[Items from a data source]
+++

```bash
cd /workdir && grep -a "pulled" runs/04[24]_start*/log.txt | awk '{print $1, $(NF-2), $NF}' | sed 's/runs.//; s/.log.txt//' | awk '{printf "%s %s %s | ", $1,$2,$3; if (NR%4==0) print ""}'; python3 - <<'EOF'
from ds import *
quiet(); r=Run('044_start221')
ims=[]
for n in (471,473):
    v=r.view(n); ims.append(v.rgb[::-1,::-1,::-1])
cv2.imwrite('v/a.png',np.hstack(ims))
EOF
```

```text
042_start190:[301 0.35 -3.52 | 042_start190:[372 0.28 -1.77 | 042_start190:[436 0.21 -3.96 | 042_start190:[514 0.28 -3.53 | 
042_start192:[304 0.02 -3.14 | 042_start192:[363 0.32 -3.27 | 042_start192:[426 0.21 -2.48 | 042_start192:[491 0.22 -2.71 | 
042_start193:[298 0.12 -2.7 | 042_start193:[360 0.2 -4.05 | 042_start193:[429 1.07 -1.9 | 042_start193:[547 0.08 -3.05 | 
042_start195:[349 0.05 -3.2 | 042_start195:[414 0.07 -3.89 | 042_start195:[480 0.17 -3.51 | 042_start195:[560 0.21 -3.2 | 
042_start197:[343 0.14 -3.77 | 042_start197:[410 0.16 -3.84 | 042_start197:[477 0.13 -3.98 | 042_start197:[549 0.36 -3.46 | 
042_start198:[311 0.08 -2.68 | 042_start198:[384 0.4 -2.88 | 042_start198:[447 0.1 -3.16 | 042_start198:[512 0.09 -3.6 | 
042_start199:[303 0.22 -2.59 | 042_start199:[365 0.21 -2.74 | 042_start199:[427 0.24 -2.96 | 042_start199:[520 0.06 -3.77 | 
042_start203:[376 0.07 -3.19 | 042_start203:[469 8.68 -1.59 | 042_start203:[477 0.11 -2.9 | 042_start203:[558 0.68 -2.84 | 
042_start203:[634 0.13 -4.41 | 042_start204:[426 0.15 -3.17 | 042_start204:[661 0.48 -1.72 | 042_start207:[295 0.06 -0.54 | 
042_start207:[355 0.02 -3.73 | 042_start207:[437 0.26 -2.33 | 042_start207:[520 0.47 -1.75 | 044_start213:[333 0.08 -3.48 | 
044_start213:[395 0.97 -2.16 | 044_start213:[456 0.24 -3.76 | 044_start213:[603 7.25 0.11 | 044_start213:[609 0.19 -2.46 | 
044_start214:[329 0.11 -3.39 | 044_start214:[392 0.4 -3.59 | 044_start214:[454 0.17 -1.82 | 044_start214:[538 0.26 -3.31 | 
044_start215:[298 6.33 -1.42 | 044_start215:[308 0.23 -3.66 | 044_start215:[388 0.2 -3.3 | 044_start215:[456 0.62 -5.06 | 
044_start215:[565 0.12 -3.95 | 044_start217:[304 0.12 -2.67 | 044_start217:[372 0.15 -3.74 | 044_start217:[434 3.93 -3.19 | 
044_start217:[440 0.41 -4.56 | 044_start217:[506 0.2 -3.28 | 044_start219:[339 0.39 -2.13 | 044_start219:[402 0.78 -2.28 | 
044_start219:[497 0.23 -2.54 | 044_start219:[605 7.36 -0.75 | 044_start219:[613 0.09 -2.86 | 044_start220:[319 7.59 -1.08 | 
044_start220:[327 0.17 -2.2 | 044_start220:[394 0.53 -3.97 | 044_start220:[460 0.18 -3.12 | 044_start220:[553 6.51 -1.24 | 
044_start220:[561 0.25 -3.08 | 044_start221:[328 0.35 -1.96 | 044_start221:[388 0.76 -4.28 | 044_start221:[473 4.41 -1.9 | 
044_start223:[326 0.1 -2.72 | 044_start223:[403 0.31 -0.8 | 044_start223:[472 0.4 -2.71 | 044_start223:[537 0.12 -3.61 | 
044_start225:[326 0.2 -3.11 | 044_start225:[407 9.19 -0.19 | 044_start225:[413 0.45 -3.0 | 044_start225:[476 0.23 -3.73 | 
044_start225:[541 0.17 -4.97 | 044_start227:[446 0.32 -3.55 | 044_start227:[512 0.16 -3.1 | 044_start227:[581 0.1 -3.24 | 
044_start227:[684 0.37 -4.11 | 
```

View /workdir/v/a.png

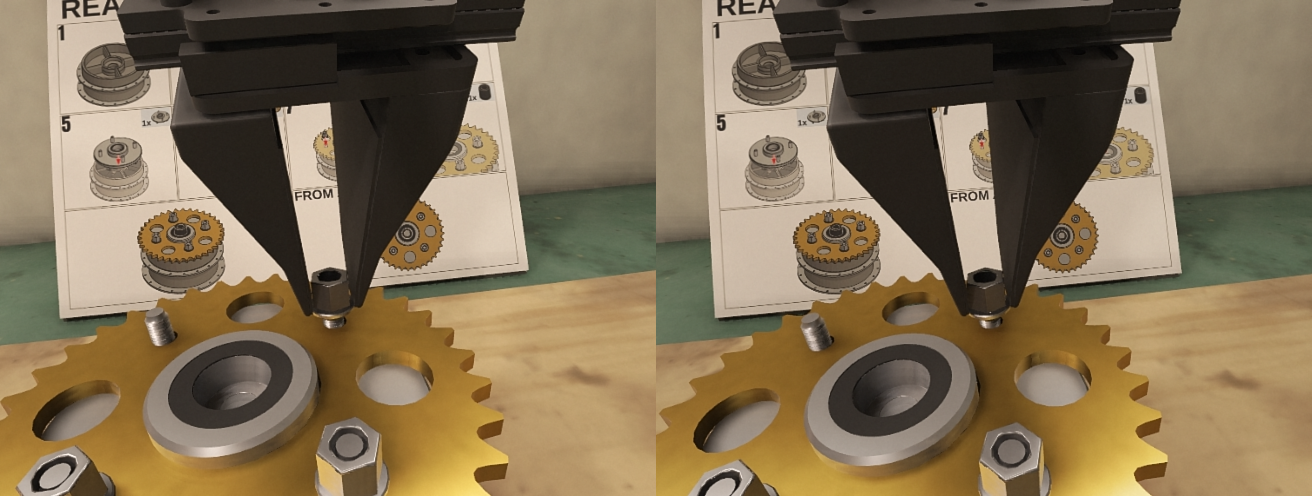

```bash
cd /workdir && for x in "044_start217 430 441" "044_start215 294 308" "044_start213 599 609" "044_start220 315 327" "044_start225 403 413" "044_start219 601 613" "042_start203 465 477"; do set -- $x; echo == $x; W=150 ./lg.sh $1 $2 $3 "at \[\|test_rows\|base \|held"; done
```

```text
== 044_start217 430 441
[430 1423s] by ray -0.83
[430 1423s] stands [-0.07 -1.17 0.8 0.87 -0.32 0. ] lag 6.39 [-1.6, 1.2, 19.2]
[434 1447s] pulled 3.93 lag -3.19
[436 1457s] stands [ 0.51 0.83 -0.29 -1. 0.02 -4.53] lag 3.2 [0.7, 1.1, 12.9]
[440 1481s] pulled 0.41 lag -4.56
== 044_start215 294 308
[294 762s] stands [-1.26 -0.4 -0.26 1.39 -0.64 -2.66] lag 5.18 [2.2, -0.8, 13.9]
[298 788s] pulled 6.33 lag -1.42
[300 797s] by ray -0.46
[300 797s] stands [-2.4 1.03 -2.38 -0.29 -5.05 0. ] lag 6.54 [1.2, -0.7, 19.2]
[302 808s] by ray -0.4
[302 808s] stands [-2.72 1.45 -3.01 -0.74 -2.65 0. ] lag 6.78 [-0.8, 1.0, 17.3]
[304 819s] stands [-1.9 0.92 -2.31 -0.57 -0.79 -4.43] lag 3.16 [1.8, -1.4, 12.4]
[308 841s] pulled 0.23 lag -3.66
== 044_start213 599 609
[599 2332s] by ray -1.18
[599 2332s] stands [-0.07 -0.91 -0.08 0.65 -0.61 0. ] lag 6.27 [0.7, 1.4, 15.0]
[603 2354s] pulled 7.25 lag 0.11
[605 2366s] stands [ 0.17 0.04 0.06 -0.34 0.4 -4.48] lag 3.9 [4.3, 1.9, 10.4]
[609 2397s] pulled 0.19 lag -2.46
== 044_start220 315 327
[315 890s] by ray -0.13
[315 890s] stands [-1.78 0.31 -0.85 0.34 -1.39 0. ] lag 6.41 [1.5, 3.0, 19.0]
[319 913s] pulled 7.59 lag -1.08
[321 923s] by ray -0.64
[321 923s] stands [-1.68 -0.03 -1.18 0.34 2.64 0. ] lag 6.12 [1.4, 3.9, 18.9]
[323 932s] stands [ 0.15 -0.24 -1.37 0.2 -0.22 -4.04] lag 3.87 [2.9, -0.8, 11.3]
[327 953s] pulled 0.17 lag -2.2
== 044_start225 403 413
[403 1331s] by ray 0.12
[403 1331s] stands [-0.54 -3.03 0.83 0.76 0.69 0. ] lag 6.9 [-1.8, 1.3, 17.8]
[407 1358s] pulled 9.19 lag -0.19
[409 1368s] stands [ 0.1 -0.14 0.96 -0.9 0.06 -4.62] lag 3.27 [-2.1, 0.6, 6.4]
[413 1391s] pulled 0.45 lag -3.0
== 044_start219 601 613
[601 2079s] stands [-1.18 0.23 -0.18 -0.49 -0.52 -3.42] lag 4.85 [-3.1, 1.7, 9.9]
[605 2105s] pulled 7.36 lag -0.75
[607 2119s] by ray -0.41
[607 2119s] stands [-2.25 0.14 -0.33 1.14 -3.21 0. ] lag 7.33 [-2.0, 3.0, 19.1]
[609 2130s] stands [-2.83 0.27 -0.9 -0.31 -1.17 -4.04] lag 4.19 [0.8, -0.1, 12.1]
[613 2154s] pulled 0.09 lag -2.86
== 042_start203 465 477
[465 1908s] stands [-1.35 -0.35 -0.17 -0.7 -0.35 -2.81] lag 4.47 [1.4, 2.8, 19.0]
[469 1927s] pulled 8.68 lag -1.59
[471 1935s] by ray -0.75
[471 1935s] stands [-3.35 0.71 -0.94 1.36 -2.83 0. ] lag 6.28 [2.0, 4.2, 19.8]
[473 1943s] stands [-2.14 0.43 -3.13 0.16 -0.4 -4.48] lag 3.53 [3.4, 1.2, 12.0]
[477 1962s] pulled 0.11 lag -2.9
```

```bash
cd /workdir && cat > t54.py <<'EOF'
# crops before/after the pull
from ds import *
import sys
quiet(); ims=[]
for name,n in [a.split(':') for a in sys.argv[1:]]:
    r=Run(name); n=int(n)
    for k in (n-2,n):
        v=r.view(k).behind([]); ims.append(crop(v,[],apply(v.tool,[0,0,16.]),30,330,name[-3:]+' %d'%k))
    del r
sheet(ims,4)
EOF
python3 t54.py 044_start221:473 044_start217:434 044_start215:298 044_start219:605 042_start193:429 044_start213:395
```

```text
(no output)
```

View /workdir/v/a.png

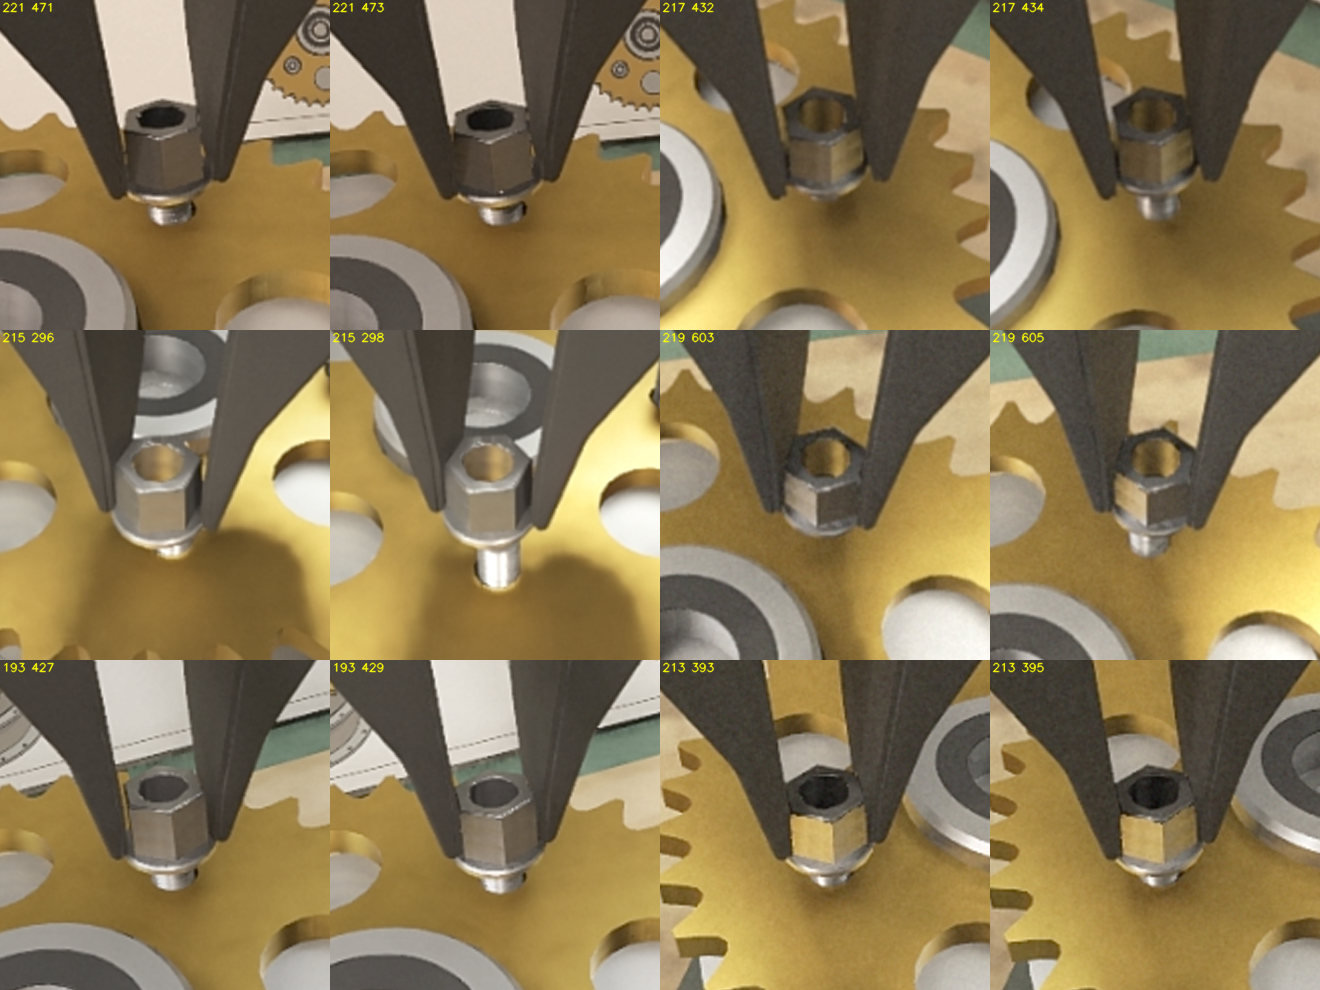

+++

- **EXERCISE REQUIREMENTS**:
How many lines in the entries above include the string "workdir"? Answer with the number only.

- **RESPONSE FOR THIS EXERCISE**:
5